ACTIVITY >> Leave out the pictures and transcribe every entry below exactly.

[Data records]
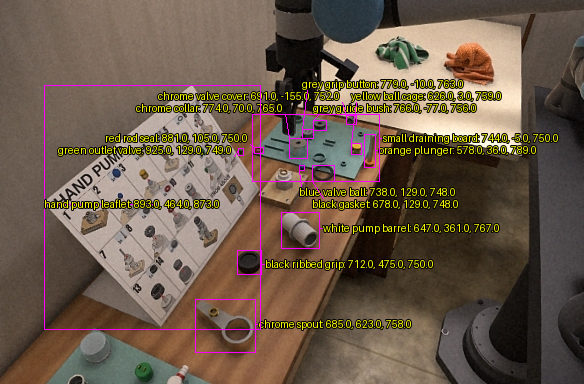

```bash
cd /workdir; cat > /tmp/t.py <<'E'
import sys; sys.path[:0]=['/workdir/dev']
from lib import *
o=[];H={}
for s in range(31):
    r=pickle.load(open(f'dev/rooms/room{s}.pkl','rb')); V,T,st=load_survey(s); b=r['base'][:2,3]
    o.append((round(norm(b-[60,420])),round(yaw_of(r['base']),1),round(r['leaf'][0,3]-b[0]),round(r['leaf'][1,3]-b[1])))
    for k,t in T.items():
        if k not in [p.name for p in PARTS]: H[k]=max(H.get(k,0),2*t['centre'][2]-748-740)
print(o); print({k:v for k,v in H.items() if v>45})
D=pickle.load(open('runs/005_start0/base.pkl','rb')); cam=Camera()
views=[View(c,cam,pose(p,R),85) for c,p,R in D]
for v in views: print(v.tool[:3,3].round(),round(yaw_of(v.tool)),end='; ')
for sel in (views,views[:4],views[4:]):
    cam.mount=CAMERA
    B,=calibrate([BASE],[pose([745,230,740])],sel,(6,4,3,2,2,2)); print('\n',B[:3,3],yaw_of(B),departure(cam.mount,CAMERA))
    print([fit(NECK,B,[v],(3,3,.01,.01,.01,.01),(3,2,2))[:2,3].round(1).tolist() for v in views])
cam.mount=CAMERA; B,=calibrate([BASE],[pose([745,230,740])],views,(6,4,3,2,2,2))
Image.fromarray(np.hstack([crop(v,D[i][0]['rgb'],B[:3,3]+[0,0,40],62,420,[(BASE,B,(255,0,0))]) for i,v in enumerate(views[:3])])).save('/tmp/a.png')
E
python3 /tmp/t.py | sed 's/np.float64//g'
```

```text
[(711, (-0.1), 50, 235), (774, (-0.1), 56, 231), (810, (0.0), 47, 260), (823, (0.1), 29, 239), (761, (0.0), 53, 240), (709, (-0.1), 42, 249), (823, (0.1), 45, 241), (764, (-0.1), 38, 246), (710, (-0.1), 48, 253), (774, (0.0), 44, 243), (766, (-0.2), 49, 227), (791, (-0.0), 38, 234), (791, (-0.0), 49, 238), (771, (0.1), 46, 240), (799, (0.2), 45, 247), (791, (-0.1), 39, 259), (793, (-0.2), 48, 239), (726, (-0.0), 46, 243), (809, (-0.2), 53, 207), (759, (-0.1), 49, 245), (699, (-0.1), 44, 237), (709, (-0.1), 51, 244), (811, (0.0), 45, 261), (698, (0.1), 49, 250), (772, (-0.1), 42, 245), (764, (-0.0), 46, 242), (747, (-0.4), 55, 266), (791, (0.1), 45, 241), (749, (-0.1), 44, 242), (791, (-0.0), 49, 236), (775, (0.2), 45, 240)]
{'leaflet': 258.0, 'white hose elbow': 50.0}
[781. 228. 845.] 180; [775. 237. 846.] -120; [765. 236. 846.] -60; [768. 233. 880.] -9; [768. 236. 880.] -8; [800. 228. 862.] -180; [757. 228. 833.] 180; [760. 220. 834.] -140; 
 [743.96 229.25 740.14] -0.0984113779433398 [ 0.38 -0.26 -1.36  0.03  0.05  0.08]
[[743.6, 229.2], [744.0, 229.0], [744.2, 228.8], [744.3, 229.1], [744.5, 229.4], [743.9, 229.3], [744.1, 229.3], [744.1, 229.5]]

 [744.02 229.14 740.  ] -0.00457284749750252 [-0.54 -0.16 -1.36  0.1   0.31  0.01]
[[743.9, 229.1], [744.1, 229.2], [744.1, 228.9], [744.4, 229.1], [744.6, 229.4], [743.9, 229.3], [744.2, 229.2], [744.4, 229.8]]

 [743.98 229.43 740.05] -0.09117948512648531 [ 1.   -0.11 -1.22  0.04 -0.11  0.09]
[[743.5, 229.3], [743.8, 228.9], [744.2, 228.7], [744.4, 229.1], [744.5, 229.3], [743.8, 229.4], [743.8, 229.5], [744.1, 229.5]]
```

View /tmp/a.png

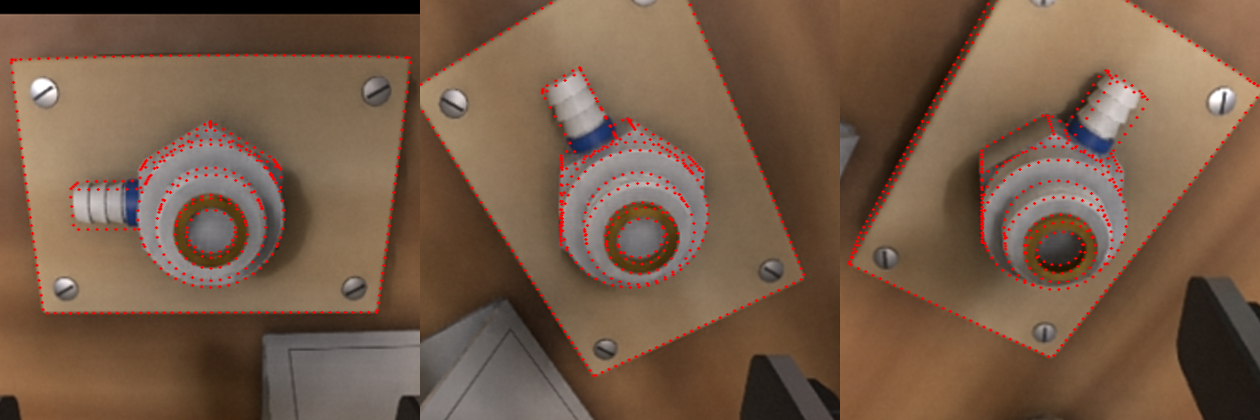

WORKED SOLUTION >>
```bash
cd /workdir; cat > /tmp/t.py <<'E'
import sys; sys.path[:0]=['/workdir/dev']
from lib import *
o=[];H={}
for s in range(31):
    r=pickle.load(open(f'dev/rooms/room{s}.pkl','rb')); V,T,st=load_survey(s); b=r['base'][:2,3]
    o.append((round(norm(b-[60,420])),round(yaw_of(r['base']),1),round(r['leaf'][0,3]-b[0]),round(r['leaf'][1,3]-b[1])))
    for k,t in T.items():
        if k not in [p.name for p in PARTS]: H[k]=max(H.get(k,0),2*t['centre'][2]-748-740)
print(o); print({k:v for k,v in H.items() if v>45})
D=pickle.load(open('runs/005_start0/base.pkl','rb')); cam=Camera()
views=[View(c,cam,pose(p,R),85) for c,p,R in D]
for v in views: print(v.tool[:3,3].round(),round(yaw_of(v.tool)),end='; ')
for sel in (views,views[:4],views[4:]):
    cam.mount=CAMERA
    B,=calibrate([BASE],[pose([745,230,740])],sel,(6,4,3,2,2,2)); print('\n',B[:3,3],yaw_of(B),departure(cam.mount,CAMERA))
    print([fit(NECK,B,[v],(3,3,.01,.01,.01,.01),(3,2,2))[:2,3].round(1).tolist() for v in views])
cam.mount=CAMERA; B,=calibrate([BASE],[pose([745,230,740])],views,(6,4,3,2,2,2))
Image.fromarray(np.hstack([crop(v,D[i][0]['rgb'],B[:3,3]+[0,0,40],62,420,[(BASE,B,(255,0,0))]) for i,v in enumerate(views[:3])])).save('/tmp/a.png')
E
python3 /tmp/t.py | sed 's/np.float64//g'
```

```text
[(711, (-0.1), 50, 235), (774, (-0.1), 56, 231), (810, (0.0), 47, 260), (823, (0.1), 29, 239), (761, (0.0), 53, 240), (709, (-0.1), 42, 249), (823, (0.1), 45, 241), (764, (-0.1), 38, 246), (710, (-0.1), 48, 253), (774, (0.0), 44, 243), (766, (-0.2), 49, 227), (791, (-0.0), 38, 234), (791, (-0.0), 49, 238), (771, (0.1), 46, 240), (799, (0.2), 45, 247), (791, (-0.1), 39, 259), (793, (-0.2), 48, 239), (726, (-0.0), 46, 243), (809, (-0.2), 53, 207), (759, (-0.1), 49, 245), (699, (-0.1), 44, 237), (709, (-0.1), 51, 244), (811, (0.0), 45, 261), (698, (0.1), 49, 250), (772, (-0.1), 42, 245), (764, (-0.0), 46, 242), (747, (-0.4), 55, 266), (791, (0.1), 45, 241), (749, (-0.1), 44, 242), (791, (-0.0), 49, 236), (775, (0.2), 45, 240)]
{'leaflet': 258.0, 'white hose elbow': 50.0}
[781. 228. 845.] 180; [775. 237. 846.] -120; [765. 236. 846.] -60; [768. 233. 880.] -9; [768. 236. 880.] -8; [800. 228. 862.] -180; [757. 228. 833.] 180; [760. 220. 834.] -140; 
 [743.96 229.25 740.14] -0.0984113779433398 [ 0.38 -0.26 -1.36  0.03  0.05  0.08]
[[743.6, 229.2], [744.0, 229.0], [744.2, 228.8], [744.3, 229.1], [744.5, 229.4], [743.9, 229.3], [744.1, 229.3], [744.1, 229.5]]

 [744.02 229.14 740.  ] -0.00457284749750252 [-0.54 -0.16 -1.36  0.1   0.31  0.01]
[[743.9, 229.1], [744.1, 229.2], [744.1, 228.9], [744.4, 229.1], [744.6, 229.4], [743.9, 229.3], [744.2, 229.2], [744.4, 229.8]]

 [743.98 229.43 740.05] -0.09117948512648531 [ 1.   -0.11 -1.22  0.04 -0.11  0.09]
[[743.5, 229.3], [743.8, 228.9], [744.2, 228.7], [744.4, 229.1], [744.5, 229.3], [743.8, 229.4], [743.8, 229.5], [744.1, 229.5]]
```

View /tmp/a.png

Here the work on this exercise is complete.